The good news is that today’s rules are clear, the deadlines are known, and grants exist to soften the cost. Here is what applies now and what arrives in 2030.
Key Takeaways
- Every rented home in England and Wales needs a valid EPC, graded A to G, before it is marketed.
- The legal minimum today is band E; F and G homes need a registered exemption to be let.
- Every tenancy must reach at least EPC band C by 1 October 2030.
- Today’s fines can reach £5,000 for a single property; the 2030 regime pushes the ceiling much higher.
- Grants such as the heat pump scheme help fund low-carbon heating and insulation work.
What an EPC Is and How the Rating Works
An Energy Performance Certificate grades a property’s energy efficiency from A, the most efficient, down to G, the weakest. It also lists running costs, a potential rating, and the improvements that lift the score.

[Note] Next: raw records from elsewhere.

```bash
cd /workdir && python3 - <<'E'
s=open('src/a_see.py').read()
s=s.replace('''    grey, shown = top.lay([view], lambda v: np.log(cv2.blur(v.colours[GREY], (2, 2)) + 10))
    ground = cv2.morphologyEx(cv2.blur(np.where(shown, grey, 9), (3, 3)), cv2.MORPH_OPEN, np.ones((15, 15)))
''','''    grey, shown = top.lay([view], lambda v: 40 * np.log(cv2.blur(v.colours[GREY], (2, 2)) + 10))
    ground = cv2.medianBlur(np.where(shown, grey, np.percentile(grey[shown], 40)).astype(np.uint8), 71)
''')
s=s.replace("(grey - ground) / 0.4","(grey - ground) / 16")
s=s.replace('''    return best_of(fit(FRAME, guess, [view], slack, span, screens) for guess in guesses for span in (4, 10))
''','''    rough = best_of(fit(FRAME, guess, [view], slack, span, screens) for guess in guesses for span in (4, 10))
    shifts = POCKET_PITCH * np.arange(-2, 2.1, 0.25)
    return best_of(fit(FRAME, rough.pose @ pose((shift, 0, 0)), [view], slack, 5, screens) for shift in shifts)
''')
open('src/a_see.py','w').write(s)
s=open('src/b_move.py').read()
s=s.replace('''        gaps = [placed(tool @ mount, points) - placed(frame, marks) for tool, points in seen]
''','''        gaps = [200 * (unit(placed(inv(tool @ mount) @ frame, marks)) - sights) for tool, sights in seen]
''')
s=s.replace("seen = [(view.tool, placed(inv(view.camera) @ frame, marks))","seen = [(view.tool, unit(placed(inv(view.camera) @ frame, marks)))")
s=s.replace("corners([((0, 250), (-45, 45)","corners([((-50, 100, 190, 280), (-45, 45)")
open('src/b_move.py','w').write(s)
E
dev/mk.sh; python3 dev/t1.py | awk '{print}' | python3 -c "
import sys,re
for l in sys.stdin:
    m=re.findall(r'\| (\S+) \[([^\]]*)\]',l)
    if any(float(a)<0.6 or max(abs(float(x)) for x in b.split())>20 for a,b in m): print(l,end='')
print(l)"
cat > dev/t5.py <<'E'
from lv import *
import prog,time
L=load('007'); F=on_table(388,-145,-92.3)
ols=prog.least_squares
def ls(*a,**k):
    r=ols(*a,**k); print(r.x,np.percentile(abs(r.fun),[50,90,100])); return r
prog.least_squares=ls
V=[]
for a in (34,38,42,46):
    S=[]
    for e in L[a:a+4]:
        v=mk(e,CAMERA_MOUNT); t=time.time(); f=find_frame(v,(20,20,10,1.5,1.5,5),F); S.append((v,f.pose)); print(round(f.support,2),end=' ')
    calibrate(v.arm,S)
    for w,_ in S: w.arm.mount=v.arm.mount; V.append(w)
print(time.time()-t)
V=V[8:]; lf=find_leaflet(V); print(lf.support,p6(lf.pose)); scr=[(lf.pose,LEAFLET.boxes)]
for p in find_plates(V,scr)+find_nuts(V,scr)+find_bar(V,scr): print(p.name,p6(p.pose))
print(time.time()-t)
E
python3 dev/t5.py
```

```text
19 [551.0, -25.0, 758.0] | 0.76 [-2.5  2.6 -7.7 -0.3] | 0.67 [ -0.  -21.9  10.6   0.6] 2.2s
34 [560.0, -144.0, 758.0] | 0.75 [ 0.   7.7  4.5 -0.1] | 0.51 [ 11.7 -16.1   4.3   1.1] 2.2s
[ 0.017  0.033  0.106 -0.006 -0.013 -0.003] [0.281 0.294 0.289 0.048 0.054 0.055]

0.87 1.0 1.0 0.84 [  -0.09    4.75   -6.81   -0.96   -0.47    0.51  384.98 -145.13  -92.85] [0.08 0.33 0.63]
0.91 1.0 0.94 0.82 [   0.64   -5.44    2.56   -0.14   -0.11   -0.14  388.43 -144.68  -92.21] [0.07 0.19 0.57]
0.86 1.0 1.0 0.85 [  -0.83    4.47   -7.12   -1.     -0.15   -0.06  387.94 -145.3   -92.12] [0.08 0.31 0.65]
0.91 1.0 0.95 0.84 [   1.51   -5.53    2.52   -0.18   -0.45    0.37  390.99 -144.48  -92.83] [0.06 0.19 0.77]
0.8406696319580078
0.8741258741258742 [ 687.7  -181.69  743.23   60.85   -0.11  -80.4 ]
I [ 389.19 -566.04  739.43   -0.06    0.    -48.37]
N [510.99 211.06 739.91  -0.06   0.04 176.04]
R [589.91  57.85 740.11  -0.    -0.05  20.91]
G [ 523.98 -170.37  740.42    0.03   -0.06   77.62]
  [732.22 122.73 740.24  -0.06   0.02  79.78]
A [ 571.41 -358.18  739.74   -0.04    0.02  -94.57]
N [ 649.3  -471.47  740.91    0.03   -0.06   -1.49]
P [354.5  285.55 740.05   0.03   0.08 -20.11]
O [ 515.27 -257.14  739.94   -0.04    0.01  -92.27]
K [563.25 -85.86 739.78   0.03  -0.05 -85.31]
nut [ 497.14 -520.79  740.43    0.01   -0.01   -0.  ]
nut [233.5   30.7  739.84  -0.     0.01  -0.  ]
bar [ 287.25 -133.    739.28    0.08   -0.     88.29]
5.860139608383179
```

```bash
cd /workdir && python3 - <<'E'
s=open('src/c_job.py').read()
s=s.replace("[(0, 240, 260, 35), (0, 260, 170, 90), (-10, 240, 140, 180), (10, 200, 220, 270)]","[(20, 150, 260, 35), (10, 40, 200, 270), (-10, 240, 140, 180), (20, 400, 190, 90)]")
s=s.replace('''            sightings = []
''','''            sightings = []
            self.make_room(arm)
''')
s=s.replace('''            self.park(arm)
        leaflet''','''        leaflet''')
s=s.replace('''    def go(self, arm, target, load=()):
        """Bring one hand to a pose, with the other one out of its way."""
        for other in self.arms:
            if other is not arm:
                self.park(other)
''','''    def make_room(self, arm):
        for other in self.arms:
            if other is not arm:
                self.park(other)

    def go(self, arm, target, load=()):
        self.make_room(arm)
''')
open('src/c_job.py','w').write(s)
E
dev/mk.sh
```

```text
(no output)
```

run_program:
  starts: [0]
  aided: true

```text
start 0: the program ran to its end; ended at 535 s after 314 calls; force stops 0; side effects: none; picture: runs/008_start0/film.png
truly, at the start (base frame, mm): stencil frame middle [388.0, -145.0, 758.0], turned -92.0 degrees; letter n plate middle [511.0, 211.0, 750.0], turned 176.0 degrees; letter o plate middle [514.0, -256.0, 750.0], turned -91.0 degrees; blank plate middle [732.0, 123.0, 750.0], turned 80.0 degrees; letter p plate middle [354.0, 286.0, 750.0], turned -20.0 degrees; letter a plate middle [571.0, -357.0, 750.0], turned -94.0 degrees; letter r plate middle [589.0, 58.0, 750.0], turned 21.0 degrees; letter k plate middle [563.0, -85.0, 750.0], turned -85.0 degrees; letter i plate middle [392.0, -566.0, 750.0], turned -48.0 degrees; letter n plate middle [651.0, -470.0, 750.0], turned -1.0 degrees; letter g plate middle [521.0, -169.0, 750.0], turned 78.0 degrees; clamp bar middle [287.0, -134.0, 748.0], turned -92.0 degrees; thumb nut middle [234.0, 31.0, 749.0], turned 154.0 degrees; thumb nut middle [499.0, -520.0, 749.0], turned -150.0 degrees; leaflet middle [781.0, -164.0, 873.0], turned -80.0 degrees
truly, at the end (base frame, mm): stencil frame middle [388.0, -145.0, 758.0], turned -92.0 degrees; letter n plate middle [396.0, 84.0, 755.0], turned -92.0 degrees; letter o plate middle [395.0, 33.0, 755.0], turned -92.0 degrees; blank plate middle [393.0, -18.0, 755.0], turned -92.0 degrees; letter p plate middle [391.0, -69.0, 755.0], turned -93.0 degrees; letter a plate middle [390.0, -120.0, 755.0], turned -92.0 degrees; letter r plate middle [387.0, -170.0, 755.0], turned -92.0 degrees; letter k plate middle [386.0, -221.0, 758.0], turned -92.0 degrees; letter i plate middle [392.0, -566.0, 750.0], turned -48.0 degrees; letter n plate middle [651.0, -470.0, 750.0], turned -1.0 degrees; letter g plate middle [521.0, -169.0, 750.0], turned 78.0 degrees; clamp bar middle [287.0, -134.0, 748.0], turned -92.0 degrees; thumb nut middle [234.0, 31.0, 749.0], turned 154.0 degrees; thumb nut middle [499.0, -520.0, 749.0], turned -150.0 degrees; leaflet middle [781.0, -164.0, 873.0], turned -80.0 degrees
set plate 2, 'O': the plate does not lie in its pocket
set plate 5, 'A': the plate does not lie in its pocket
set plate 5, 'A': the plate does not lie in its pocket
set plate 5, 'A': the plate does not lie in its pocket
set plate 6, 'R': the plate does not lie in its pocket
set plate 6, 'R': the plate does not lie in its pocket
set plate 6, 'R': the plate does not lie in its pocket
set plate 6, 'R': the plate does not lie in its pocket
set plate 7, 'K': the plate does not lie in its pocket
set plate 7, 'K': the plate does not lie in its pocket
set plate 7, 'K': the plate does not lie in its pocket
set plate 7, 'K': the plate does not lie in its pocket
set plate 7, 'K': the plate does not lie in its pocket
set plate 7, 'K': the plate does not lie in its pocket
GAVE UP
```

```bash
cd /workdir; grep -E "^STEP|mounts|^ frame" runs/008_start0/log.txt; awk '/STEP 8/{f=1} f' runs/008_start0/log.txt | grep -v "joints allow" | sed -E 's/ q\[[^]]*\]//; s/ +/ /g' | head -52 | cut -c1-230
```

Before going further, this current rundown of landlords EPC requirements maps neatly onto the rules below and is handy if you let homes around south London. Knowing where each property sits is the starting point for any upgrade plan.
An accredited Domestic Energy Assessor carries out the survey, which usually takes around 45 minutes to an hour. The certificate stays valid for ten years, and a fresh one typically costs between £60 and £120.
The assessor reviews the parts of a home that drive its score, including:
- Windows, doors and glazing
- The boiler and main heating system
- Walls, roof and loft insulation
- Lighting and any renewable technology, such as solar panels
| Quick tip: Pull up your latest certificate before you spend anything. It lists the measures that would raise your band, ranked by impact, so you budget around real recommendations. |
The table below shows where each band stands under the rules in force today.
| EPC Band | Energy efficiency | Can you let it? |
| A to C | High | Yes, and it meets the 2030 standard early |
| D to E | Moderate | Yes today, but below the 2030 floor |
| F to G | Low | No, unless an exemption is registered |
EPC bands and their letting status for domestic lets.
Current EPC Requirements for Rental Properties
Minimum Energy Efficiency Standards, usually shortened to MEES, set the floor that every let home must clear. The minimum rating for a rented home is band E.
This duty arrived in stages. New tenancies have needed an E rating since April 2018, and since April 2020 the same threshold has covered every existing tenancy too. A home graded F or G cannot be rented unless the landlord registers a valid exemption. The detail sits in the Energy Efficiency (Private Rented Property) (England and Wales) Regulations 2015, and you can cross-check your own situation against the government’s domestic MEES guidance.
| Key stat: More than half of the private rented sector already sits below band C, so the practical question for many landlords is not whether to upgrade, but when. |
Knowing the milestones makes planning easier. The timeline below shows how the standard has moved and where it is heading.
| Date | What changed |
| April 2018 | EPC band E required for new tenancies and renewals |
| April 2020 | Band E extended to all existing tenancies, with no “wait it out” option |
| January 2026 | Warm Homes Plan confirms a move to band C for all tenancies |
| 1 October 2030 | Minimum rises to band C, with penalties set to climb sharply |
Key MEES milestones for domestic landlords.
Penalties, Exemptions and the Hidden Costs of Non-Compliance
Local authorities enforce MEES and can issue penalties of up to £5,000 per property under the current regime. The total is built from separate charges tied to the breach.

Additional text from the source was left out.